Вся эта сцена была замечена несколькими зрителями, не только в креслах, но даже и в ложах; Ивана Александровича обжигали направленные на него взгляды; сквозь туман, застилавший глаза его, он видел улыбки: пробираясь за смотрителем, он услышал даже, как немец, которому наступил он на ногу, смеясь произнес под самым его носом: «Mit Skandal und Trompeten!» {Со скандалом и с музыкой (буквально: с трубами) (ред.).} И точно: едва Иван Александрович достигнул середины залы, грянула увертюра. Еще минута — и нашему герою сделалось бы дурно, но минуты этой было довольно, чтобы очутиться в коридоре.

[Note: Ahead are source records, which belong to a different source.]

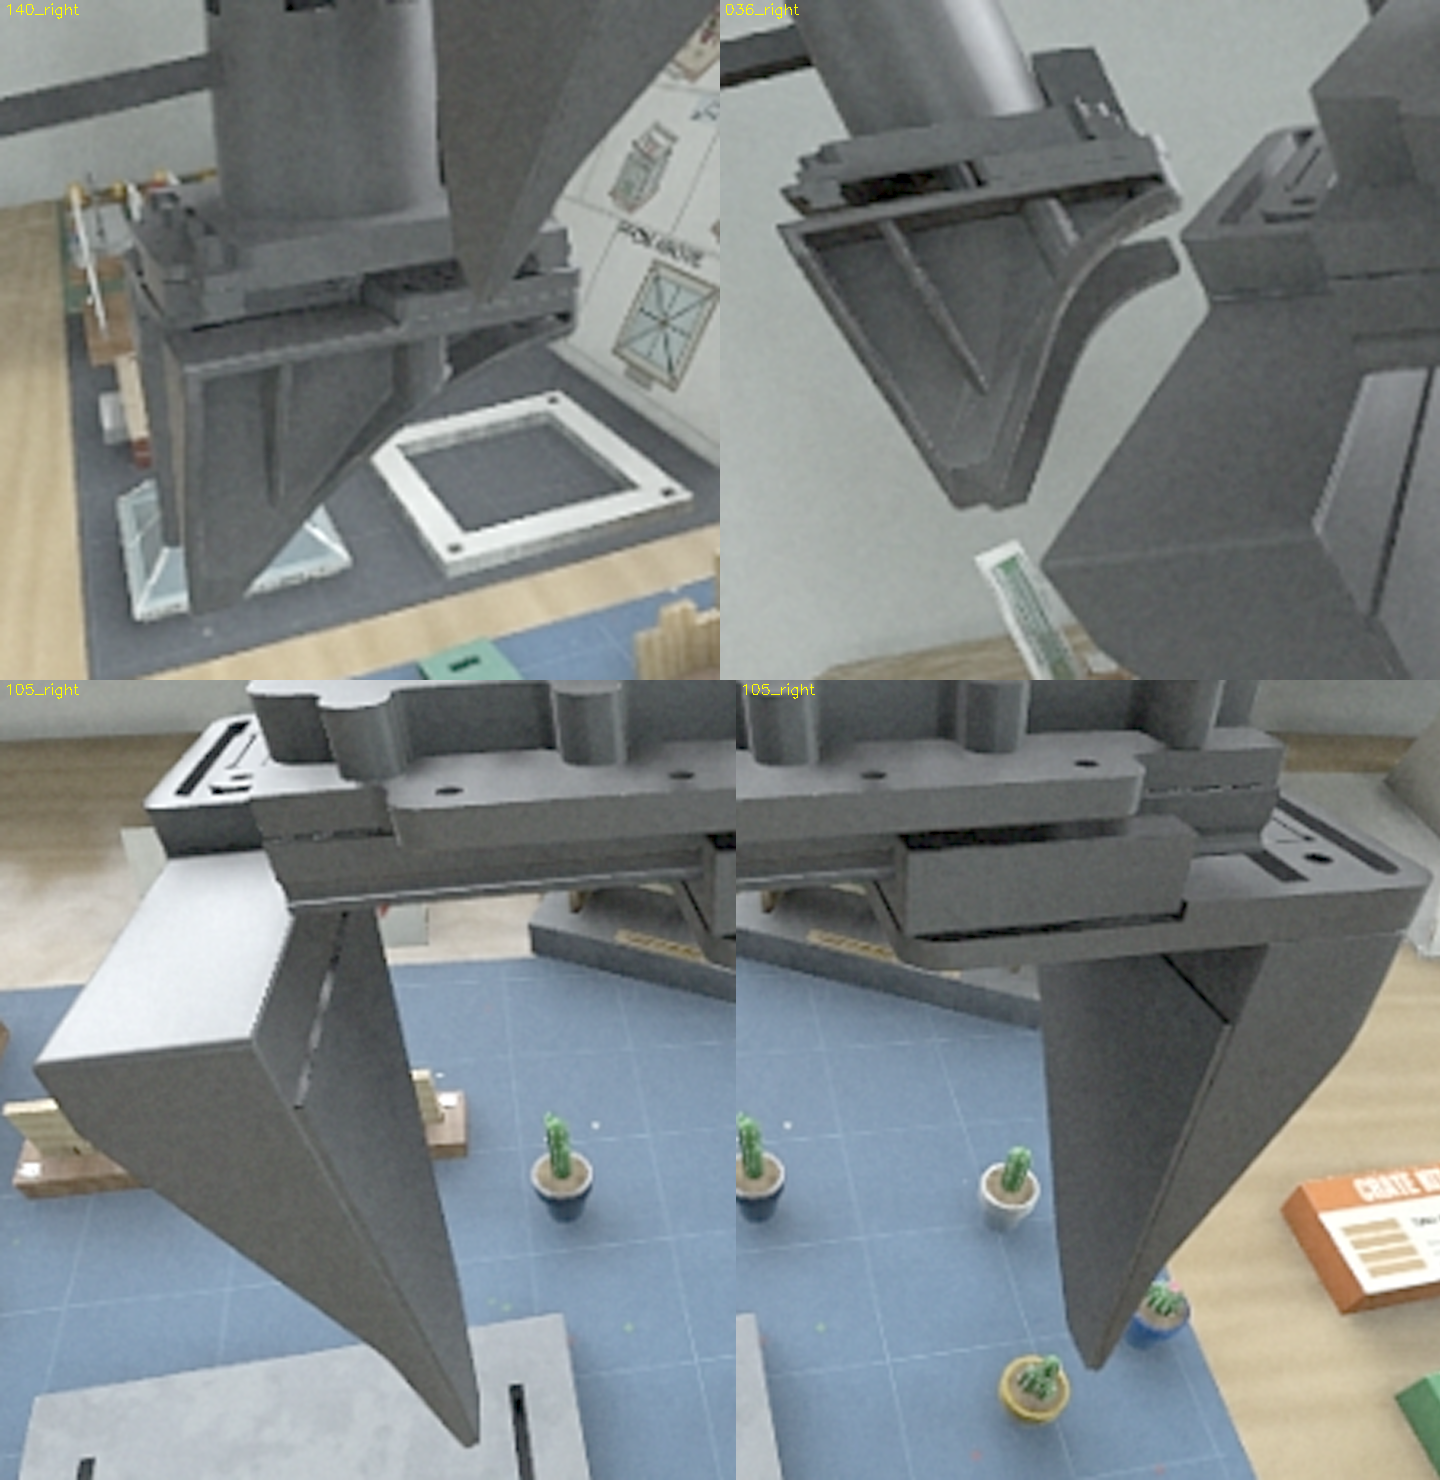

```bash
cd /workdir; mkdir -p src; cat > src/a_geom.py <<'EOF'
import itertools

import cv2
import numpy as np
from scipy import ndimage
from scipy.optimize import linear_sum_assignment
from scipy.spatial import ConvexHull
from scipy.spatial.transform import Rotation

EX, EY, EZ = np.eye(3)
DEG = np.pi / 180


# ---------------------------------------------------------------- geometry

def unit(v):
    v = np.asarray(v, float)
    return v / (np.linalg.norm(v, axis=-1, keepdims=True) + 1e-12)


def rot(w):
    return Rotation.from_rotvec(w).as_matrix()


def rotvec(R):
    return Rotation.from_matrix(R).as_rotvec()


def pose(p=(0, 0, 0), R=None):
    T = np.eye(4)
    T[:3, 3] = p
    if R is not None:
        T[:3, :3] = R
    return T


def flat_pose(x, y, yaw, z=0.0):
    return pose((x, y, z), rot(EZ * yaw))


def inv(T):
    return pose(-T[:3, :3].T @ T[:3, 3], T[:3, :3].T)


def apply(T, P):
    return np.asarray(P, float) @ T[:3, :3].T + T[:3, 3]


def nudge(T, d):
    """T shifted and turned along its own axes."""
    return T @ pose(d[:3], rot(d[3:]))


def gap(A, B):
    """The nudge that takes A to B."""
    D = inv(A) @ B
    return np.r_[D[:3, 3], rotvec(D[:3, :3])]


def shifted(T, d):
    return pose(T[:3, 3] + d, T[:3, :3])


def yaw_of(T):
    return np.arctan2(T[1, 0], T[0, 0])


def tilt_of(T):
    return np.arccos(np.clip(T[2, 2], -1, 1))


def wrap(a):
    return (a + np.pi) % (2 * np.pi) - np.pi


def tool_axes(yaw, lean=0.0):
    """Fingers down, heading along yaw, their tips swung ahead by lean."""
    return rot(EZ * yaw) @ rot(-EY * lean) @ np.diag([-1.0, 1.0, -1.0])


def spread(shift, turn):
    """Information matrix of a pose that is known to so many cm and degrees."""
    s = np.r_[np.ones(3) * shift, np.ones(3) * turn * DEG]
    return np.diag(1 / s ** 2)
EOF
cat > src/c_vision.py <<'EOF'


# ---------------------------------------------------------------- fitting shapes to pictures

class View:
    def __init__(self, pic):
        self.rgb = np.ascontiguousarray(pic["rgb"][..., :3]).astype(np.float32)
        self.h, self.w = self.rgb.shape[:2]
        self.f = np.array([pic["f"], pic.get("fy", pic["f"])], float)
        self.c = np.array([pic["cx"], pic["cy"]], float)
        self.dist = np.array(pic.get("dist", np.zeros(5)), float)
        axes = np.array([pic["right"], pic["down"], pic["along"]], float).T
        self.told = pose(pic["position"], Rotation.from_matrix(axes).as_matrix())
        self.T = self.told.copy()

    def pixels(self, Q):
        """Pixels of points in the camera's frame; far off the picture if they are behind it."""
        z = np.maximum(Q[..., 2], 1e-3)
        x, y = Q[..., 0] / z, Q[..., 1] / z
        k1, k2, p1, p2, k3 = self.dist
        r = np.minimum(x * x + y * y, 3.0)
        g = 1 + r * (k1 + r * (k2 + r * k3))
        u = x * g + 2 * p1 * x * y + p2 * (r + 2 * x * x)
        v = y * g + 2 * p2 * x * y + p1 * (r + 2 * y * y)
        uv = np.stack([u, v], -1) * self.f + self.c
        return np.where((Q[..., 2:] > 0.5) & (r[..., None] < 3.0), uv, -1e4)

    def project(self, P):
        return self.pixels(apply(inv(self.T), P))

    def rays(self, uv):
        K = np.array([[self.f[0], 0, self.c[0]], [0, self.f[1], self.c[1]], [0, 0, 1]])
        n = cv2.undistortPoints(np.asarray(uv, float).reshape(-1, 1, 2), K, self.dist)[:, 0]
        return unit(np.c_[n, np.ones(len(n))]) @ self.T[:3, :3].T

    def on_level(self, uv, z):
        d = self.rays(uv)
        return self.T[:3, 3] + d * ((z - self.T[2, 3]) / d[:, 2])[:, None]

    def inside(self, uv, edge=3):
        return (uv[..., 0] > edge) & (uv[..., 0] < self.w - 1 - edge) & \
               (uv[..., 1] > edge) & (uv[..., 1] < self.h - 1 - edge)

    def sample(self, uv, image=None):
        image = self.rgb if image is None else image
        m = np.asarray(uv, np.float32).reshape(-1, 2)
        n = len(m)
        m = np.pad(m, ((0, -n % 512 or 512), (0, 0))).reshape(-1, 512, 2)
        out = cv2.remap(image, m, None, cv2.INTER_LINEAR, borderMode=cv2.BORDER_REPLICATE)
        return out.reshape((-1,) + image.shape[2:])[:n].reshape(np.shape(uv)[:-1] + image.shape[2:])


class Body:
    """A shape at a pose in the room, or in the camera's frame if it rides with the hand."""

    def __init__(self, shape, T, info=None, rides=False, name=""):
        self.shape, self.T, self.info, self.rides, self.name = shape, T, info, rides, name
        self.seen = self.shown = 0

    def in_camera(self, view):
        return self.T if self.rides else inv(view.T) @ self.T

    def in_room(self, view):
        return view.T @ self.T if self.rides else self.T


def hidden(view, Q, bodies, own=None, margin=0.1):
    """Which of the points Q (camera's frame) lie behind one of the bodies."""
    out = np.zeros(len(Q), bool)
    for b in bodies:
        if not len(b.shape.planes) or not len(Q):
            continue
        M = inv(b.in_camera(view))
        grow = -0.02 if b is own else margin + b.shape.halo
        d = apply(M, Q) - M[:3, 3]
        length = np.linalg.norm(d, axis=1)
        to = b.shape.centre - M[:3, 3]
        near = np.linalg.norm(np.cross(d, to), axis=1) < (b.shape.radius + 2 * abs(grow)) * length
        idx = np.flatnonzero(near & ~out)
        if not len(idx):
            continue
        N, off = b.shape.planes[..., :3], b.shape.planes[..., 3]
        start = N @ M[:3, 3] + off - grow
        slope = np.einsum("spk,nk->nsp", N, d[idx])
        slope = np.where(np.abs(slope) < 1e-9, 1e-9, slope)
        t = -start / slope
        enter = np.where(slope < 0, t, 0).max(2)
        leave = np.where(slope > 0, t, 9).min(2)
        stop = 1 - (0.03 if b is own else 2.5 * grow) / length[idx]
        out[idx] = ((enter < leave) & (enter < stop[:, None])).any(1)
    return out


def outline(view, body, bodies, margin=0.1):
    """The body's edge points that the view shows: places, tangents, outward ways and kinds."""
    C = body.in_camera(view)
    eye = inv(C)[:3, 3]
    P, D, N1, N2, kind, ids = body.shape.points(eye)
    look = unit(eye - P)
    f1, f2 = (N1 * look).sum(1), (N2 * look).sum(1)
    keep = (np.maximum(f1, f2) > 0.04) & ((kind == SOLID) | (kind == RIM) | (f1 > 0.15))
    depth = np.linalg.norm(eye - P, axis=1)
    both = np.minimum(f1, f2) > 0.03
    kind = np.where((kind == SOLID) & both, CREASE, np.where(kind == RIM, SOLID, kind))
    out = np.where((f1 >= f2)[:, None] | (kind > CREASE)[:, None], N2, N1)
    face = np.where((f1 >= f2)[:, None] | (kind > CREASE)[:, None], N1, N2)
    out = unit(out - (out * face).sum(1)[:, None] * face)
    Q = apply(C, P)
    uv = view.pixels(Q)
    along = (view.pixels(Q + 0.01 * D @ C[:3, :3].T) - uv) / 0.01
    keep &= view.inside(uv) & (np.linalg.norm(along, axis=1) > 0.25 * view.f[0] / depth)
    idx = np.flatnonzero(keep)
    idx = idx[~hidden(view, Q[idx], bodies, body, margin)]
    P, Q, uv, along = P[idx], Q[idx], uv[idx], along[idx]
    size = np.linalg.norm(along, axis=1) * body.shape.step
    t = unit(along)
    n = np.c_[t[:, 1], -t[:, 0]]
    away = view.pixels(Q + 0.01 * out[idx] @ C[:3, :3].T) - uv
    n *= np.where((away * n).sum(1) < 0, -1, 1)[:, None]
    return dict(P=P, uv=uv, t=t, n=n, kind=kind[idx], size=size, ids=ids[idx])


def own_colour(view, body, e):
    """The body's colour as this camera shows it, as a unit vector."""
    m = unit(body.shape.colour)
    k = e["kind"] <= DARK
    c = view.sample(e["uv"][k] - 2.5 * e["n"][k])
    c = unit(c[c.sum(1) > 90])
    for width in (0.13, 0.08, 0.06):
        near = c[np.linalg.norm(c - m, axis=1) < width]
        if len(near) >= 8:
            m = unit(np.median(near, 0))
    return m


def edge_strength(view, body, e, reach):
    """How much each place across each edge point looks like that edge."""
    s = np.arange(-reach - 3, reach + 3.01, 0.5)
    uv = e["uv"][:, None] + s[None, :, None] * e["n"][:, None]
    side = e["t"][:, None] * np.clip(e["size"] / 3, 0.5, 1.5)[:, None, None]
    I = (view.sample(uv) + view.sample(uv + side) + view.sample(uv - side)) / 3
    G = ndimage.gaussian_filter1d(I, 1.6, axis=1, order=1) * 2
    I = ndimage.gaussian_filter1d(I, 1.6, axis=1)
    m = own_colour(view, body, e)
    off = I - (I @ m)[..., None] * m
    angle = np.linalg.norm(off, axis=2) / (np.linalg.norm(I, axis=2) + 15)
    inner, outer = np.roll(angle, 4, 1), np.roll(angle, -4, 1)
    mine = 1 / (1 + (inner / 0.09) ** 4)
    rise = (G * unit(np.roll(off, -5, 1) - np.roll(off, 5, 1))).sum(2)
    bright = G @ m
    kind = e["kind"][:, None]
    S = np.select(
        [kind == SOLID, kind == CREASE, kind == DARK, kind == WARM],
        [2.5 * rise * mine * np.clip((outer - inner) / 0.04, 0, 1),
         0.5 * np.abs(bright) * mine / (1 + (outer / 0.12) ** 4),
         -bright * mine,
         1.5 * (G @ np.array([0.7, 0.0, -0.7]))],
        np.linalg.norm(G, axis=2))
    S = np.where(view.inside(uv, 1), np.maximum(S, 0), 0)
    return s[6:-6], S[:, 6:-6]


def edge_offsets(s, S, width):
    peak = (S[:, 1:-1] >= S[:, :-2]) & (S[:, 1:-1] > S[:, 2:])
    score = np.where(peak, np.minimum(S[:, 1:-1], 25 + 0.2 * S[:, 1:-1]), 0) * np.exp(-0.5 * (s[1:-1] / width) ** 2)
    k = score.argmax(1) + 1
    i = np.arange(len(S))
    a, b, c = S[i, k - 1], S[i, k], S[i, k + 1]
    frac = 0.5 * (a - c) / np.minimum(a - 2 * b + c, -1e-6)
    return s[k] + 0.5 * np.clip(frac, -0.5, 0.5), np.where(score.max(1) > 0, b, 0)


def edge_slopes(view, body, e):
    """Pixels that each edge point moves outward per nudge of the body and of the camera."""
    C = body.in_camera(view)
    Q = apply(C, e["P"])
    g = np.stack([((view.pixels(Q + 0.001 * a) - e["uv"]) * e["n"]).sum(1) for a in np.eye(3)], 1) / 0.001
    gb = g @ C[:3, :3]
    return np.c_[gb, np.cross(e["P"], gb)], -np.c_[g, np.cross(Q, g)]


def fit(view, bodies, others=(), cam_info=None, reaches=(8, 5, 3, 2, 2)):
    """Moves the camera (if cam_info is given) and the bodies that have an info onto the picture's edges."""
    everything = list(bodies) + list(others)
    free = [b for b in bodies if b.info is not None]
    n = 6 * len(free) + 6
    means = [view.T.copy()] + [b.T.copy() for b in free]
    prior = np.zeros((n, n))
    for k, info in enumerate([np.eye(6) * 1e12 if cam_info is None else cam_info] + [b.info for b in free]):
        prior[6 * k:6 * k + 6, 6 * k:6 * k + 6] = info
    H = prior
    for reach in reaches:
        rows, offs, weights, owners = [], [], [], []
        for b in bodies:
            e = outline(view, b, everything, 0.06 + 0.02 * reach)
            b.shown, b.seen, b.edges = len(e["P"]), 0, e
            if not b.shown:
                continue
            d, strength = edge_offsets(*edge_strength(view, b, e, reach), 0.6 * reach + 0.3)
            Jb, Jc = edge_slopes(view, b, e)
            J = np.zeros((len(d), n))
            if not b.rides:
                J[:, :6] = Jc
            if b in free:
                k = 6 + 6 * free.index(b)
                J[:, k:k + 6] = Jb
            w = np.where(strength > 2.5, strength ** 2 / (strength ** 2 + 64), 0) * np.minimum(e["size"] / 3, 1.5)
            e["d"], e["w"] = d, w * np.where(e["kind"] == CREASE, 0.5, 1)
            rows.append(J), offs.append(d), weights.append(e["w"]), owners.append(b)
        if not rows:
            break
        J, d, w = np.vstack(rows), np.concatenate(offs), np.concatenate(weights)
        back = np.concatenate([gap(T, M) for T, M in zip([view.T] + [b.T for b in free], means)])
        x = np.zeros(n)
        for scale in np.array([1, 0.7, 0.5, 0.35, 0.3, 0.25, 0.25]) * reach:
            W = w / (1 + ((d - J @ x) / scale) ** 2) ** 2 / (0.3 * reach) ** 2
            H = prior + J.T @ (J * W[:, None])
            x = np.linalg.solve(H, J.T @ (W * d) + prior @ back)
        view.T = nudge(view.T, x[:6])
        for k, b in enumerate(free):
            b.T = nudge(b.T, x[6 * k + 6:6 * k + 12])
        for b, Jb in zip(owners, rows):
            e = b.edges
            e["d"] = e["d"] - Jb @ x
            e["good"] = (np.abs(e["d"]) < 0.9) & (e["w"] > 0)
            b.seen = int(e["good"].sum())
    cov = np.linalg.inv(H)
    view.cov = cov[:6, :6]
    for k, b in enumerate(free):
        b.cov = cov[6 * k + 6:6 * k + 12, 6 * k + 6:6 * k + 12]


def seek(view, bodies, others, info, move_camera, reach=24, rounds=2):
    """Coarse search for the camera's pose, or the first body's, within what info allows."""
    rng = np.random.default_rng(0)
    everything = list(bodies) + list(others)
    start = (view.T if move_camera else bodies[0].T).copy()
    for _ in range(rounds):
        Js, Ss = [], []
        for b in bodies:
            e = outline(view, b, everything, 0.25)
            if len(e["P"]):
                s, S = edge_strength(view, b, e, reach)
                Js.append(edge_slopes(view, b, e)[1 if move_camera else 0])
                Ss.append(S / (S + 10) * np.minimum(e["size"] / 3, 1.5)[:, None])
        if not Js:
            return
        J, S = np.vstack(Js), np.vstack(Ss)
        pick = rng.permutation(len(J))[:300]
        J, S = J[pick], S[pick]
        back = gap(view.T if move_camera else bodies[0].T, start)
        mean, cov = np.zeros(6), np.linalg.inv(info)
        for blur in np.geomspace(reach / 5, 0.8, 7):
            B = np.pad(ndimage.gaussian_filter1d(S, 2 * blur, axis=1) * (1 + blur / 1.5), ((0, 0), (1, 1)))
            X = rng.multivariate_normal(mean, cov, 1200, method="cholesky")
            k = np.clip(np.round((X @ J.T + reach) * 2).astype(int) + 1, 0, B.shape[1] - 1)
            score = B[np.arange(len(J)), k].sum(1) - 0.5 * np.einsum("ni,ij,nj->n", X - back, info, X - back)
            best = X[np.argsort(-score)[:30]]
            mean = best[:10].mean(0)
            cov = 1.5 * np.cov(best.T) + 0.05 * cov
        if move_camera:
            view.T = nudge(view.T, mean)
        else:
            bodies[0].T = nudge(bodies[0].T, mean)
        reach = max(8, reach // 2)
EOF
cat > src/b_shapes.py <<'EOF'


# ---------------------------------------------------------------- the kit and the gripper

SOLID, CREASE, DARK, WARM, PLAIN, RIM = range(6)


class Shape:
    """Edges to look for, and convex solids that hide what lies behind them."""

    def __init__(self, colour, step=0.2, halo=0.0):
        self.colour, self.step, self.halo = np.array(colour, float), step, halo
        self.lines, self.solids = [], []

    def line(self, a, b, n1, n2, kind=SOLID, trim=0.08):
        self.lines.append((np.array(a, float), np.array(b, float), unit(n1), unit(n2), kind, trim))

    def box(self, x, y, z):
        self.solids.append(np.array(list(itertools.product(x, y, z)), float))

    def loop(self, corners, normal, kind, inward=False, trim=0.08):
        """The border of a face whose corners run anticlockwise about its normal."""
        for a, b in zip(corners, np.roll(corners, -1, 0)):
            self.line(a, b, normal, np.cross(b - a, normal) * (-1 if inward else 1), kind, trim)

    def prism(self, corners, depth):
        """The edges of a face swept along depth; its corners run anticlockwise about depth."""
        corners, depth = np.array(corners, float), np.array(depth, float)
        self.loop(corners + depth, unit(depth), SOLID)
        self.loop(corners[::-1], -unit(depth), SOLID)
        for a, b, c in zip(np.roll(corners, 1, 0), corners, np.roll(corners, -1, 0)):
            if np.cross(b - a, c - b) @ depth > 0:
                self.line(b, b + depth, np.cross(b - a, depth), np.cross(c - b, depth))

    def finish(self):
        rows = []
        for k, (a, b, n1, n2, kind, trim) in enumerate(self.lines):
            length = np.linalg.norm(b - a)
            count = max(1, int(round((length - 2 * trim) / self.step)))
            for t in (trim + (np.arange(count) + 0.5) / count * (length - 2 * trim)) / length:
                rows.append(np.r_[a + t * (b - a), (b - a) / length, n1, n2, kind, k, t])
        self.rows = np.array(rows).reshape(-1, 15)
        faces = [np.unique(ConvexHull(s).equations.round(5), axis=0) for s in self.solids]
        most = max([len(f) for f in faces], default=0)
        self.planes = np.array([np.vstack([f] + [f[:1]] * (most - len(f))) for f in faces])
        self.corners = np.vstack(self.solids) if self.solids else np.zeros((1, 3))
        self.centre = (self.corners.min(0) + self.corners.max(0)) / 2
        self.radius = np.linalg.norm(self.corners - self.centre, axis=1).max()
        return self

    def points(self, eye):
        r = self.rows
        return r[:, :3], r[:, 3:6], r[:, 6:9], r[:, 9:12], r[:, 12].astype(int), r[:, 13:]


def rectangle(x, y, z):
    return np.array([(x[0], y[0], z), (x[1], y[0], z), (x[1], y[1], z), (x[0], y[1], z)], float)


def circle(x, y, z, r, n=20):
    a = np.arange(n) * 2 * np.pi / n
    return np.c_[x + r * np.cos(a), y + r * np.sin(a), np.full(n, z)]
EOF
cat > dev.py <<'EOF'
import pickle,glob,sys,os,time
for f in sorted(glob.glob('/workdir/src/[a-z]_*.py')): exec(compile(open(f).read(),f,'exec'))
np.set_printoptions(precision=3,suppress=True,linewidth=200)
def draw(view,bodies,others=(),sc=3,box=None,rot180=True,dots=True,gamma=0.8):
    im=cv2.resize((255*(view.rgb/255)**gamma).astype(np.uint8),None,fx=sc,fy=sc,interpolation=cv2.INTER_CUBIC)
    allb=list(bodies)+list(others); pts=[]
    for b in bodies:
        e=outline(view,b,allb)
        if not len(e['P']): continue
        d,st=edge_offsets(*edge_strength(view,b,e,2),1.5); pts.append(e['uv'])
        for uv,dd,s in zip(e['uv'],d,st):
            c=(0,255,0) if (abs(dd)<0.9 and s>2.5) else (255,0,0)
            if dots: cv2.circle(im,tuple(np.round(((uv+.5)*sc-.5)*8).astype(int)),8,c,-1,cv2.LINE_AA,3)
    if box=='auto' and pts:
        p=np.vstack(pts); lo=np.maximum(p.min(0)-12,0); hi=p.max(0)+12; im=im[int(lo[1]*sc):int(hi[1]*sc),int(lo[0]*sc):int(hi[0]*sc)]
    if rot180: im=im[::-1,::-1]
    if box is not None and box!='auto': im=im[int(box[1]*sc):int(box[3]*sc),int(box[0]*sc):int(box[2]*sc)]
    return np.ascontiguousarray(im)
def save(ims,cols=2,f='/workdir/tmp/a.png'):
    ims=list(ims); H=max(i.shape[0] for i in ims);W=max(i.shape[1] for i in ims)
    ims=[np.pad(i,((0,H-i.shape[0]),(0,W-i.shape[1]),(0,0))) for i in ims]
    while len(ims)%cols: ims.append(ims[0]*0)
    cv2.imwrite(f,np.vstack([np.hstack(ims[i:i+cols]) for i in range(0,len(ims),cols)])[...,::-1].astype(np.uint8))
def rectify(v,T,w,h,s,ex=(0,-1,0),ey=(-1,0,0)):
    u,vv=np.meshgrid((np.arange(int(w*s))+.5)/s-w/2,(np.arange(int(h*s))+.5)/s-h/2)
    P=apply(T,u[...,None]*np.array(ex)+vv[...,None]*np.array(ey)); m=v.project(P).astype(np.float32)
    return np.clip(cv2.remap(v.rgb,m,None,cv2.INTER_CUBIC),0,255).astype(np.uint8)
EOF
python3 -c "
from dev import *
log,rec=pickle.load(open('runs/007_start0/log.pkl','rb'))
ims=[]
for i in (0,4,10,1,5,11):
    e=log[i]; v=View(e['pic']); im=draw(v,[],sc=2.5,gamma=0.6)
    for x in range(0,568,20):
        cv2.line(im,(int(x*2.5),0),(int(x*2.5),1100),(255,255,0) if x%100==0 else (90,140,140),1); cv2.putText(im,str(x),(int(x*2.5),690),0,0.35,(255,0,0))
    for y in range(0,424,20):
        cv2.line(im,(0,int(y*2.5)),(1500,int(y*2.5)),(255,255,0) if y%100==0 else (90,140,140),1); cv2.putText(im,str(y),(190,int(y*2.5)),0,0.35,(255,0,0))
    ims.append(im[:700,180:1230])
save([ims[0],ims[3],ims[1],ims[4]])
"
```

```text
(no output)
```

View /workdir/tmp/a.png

— Господин смотритель… Я вас умоляю… бога ради!.. — торопливо прошептал Иван Александрович, возводя умоляющие глаза на смотрителя и стараясь схватить его руку, как только они очутились в коридоре и их окружили капельдинеры. — Господин смотритель… пощадите!.. — подхватил Свистулькин, находившийся в полной уверенности, что его тотчас же схватят, повлекут и предадут какому-нибудь постыдному наказанию. — Я ведь это так только… молодость… неопытность… я… я никогда больше не буду… клянусь вам!..
Смотритель засмеялся.
— Ну, теперь прощайте, — сказал он, — а впрочем, вы, может быть, хотите вернуться в кресла? В таком случае советую вам прежде зайти в кассу и взять билет…
Сказав это, смотритель повернулся спиною и пошел своею дорогой.
Иван Александрович, как можете себе представить, недолго оставался на одном месте; полминуты достало ему, чтобы отыскать пальто; еще половина минуты — и он удалялся от наружных сводов, окружающих здание театра. Досада его была на этот раз столько же сильна, сколько продолжительна, и, казалось, даже переходила в бешенство; он шел с сжатыми губами и стиснутыми кулаками. Отойдя на некоторое расстояние от извозчиков и продавцов яблок, он вдруг остановился и нанес себе такой удар в шею, потом в плечо и потом в ногу, что, будь эти удары нанесены чужим кулаком, а не собственным, они бы непременно свалили с ног нашего героя. «Дурак! Дрянь! Лгунишка!.. Поделом тебе!.. Поделом!..» — произнес в то же время Иван Александрович и, оглянувшись назад, принялся снова наделять себя пинками. Самый кроткий человек способен прийти в некоторую степень остервенения, когда в забывчивости мгновенно вспыхнувшего негодования дойдет до того, что начнет драться; и нет сомнения, Свистулькин кончил бы тем, что прижал бы себя в темный угол и разбил бы себя вдребезги, если б не очутился заблаговременно на Невском проспекте. Невский сиял теперь тысячами огней; народа гуляло множество; поневоле надо было укротить внешние порывы гнева; негодование, остановленное таким образом в самом сильном своем пароксизме и не находя выхода, должно было, натурально, устремиться в глубину и без того уже взволнованной души нашего героя.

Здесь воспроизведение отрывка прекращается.